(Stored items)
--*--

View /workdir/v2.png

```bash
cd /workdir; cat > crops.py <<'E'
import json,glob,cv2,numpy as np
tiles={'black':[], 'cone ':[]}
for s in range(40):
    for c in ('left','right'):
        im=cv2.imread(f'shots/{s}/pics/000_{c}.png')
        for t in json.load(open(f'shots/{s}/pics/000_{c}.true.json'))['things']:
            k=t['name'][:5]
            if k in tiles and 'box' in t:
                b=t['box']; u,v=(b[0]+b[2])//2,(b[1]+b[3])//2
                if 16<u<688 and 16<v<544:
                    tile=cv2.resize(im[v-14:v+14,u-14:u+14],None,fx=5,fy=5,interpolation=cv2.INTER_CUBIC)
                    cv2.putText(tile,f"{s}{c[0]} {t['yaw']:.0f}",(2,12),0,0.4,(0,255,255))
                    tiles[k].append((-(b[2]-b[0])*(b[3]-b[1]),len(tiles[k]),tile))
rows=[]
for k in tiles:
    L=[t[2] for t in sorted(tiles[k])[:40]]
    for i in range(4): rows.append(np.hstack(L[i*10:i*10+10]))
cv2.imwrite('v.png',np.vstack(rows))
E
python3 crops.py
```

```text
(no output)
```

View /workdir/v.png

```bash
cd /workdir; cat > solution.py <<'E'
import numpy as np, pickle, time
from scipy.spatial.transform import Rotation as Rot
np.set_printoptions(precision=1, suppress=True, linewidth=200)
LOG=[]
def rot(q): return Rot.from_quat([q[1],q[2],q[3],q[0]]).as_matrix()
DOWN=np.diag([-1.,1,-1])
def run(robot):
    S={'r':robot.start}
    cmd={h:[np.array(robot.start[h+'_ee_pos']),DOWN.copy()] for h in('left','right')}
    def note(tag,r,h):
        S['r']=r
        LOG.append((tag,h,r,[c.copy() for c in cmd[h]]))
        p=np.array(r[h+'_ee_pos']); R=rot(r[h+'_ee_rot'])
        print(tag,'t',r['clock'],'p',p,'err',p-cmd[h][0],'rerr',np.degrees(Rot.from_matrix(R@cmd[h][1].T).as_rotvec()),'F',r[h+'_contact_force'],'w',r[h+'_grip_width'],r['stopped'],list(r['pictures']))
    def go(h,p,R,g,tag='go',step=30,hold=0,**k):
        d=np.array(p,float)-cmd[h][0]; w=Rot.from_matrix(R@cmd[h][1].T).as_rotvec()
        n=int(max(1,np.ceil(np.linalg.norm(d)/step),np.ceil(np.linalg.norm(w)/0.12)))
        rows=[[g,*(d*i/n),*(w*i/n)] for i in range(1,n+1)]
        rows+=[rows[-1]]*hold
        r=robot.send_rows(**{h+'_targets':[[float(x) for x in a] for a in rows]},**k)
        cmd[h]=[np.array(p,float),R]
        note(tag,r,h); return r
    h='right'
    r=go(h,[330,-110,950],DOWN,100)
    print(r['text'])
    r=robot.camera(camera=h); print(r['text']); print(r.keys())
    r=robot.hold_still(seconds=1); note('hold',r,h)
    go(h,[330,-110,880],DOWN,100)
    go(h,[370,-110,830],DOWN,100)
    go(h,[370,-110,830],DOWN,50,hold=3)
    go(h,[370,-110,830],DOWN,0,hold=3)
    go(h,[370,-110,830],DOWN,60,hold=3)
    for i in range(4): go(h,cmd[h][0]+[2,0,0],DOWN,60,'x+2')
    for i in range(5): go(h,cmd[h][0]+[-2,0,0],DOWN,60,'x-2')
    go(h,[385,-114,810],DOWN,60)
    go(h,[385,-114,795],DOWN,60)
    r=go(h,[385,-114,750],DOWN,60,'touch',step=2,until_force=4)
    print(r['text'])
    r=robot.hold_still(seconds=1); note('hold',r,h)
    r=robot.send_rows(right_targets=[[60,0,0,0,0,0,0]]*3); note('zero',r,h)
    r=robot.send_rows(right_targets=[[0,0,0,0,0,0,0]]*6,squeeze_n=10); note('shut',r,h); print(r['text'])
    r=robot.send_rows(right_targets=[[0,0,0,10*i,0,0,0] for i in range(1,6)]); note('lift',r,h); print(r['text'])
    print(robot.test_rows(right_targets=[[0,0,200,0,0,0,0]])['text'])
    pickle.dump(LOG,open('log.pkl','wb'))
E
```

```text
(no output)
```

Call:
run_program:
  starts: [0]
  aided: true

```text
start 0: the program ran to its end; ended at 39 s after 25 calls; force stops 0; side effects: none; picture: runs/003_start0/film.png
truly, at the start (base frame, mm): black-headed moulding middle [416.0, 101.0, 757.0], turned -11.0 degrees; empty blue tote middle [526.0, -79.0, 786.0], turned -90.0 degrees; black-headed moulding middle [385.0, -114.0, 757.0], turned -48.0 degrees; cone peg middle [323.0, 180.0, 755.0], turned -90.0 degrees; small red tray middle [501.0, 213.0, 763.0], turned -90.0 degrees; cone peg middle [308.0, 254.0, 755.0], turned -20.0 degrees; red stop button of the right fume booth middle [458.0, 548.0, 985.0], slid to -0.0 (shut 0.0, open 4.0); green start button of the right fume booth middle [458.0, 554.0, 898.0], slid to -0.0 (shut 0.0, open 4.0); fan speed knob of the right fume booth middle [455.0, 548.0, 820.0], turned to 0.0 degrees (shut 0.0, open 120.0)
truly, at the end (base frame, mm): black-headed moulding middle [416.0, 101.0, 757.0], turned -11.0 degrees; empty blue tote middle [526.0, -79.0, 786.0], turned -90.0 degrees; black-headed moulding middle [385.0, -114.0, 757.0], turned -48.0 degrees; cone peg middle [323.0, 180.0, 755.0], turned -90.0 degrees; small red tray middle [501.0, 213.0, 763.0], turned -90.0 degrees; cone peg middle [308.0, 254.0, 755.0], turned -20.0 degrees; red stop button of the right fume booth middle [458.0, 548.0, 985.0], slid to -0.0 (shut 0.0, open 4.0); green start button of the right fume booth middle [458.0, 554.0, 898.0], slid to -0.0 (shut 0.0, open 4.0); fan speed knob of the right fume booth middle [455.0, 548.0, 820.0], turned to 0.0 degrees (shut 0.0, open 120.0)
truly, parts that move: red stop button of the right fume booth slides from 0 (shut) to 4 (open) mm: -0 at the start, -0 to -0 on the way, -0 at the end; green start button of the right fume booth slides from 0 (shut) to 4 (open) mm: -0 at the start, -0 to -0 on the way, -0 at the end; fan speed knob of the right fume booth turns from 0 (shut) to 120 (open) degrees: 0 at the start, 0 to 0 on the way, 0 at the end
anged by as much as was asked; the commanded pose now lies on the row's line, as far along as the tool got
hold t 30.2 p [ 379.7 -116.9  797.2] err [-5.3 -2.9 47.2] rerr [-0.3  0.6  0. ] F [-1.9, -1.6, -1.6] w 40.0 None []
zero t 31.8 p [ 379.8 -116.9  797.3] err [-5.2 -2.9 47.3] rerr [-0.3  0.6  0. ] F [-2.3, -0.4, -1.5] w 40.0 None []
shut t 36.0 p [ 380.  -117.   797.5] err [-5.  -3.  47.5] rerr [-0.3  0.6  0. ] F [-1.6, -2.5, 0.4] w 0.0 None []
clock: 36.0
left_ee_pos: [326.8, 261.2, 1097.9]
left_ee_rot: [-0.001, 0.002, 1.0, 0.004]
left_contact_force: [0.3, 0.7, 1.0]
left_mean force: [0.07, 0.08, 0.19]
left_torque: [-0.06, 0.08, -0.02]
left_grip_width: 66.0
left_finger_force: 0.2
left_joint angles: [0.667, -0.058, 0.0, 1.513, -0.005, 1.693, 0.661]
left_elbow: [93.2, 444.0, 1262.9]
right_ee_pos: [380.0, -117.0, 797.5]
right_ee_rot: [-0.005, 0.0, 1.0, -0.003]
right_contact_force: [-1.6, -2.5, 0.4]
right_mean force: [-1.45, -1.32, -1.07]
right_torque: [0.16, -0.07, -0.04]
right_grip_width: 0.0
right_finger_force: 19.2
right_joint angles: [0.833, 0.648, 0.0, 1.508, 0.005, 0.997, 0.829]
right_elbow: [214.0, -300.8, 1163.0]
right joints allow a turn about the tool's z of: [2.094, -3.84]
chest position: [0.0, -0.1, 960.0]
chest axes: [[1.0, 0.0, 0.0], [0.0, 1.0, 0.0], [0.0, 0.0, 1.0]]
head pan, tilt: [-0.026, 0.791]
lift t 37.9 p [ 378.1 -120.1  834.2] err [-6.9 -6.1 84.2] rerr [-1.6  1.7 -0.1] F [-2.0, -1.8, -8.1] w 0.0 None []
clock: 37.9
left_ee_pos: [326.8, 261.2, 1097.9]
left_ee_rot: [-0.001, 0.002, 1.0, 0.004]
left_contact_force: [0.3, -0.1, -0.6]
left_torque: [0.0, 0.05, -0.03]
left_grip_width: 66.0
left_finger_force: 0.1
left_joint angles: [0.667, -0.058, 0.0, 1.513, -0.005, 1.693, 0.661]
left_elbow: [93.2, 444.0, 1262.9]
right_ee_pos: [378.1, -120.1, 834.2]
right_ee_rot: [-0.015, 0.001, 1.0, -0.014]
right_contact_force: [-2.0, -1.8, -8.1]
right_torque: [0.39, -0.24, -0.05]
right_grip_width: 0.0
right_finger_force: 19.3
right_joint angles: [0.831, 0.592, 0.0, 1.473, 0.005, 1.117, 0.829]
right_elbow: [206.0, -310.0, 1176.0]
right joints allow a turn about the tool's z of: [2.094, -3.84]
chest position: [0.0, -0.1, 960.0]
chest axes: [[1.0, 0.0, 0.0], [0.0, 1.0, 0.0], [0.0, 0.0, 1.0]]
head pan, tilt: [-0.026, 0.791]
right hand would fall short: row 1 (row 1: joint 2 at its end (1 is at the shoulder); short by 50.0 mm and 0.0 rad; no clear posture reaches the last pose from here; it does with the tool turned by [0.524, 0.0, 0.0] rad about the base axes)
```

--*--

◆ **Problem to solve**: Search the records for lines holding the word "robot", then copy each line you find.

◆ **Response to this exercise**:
def run(robot):
    S={'r':robot.start}
    cmd={h:[np.array(robot.start[h+'_ee_pos']),DOWN.copy()] for h in('left','right')}
        r=robot.send_rows(**{h+'_targets':[[float(x) for x in a] for a in rows]},**k)
    r=robot.camera(camera=h); print(r['text']); print(r.keys())
    r=robot.hold_still(seconds=1); note('hold',r,h)
    r=robot.hold_still(seconds=1); note('hold',r,h)
    r=robot.send_rows(right_targets=[[60,0,0,0,0,0,0]]*3); note('zero',r,h)
    r=robot.send_rows(right_targets=[[0,0,0,0,0,0,0]]*6,squeeze_n=10); note('shut',r,h); print(r['text'])
    r=robot.send_rows(right_targets=[[0,0,0,10*i,0,0,0] for i in range(1,6)]); note('lift',r,h); print(r['text'])
    print(robot.test_rows(right_targets=[[0,0,200,0,0,0,0]])['text'])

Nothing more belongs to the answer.